- ICD-9-CM: 99.12
- MeSH: D003888
- OPS-301 code: 8-030

= Desensitization (medicine) =

In medicine, desensitization is a method to reduce or eliminate an organism's negative reaction to a substance or stimulus.

In pharmacology, drug desensitization refers to two related concepts. First, desensitization may be equivalent to drug tolerance and refers to subjects' reactions (positive or negative) to a drug reducing following its repeated use. This is a macroscopic, organism-level effect and differs from the second meaning of desensitization, which refers to a biochemical effect where individual receptors become less responsive after repeated application of an agonist. This may be mediated by phosphorylation, for instance by beta adrenoceptor kinase at the beta adrenoceptor.

==Application to allergies==
For example, if a person with diabetes mellitus has a bad allergic reaction to taking a full dose of beef insulin, the person is given a very small amount of the insulin at first, so small that the person has no adverse reaction or very limited symptoms as a result. Over a period of time, larger doses are given until the person is taking the full dose. This is one way to help the body get used to the full dose, and to avoid having the allergic reaction to beef-origin insulin.
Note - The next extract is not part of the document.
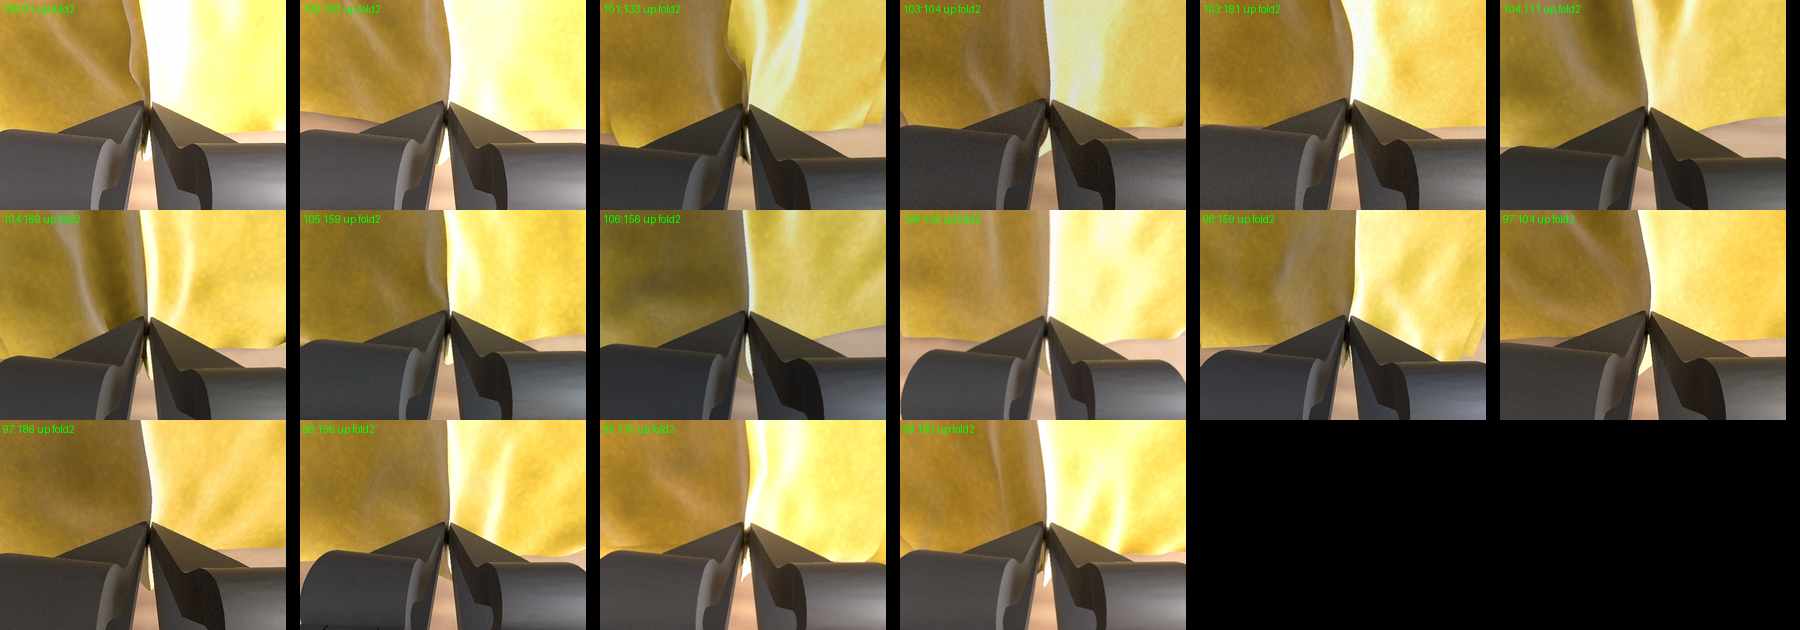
A temporary desensitization method involves the administration of small doses of an allergen to produce an IgE-mediated response in a setting where an individual can be treated in the event of anaphylaxis; this approach, through uncharacterized mechanisms, eventually overrides the hypersensitive IgE response.

Desensitization approaches for food allergies are generally at the research stage. They include:
- oral immunotherapy, which involves building up tolerance by eating a small amount of (usually baked) food;
- sublingual immunotherapy, which involves placing a small drop of milk or egg white under the tongue;
- epicutaneous immunotherapy, which injects the allergic food under the skin;
- monoclonal anti-IgE antibodies, which non-specifically reduce the body's capacity to produce an allergic reaction;
- a Chinese herbal formulation, FAHF-2, another non-specific approach currently being studied in peanut allergy;
- use of probiotics;
- helminthic therapy;
- a drug to suppress toll-like receptor 9 (TLR9); and
- mepolizumab to treat eosinophilic esophagitis.